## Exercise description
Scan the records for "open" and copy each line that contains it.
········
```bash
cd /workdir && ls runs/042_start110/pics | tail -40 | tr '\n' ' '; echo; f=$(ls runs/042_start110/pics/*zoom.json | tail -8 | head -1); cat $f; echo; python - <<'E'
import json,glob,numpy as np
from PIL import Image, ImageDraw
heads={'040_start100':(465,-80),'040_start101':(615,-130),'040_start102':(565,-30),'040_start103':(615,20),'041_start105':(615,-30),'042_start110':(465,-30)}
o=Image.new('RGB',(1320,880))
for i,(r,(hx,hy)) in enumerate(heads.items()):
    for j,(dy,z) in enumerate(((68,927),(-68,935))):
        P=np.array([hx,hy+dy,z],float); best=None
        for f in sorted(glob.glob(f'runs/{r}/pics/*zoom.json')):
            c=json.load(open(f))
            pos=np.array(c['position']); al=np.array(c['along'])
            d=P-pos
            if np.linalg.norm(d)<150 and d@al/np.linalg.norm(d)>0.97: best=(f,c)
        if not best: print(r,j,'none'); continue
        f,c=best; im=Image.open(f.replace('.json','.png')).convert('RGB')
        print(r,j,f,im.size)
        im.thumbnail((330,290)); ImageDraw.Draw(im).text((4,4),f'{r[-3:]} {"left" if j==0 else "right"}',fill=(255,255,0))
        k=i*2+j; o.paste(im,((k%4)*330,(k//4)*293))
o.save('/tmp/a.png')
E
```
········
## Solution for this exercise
            c=json.load(open(f))
        f,c=best; im=Image.open(f.replace('.json','.png')).convert('RGB')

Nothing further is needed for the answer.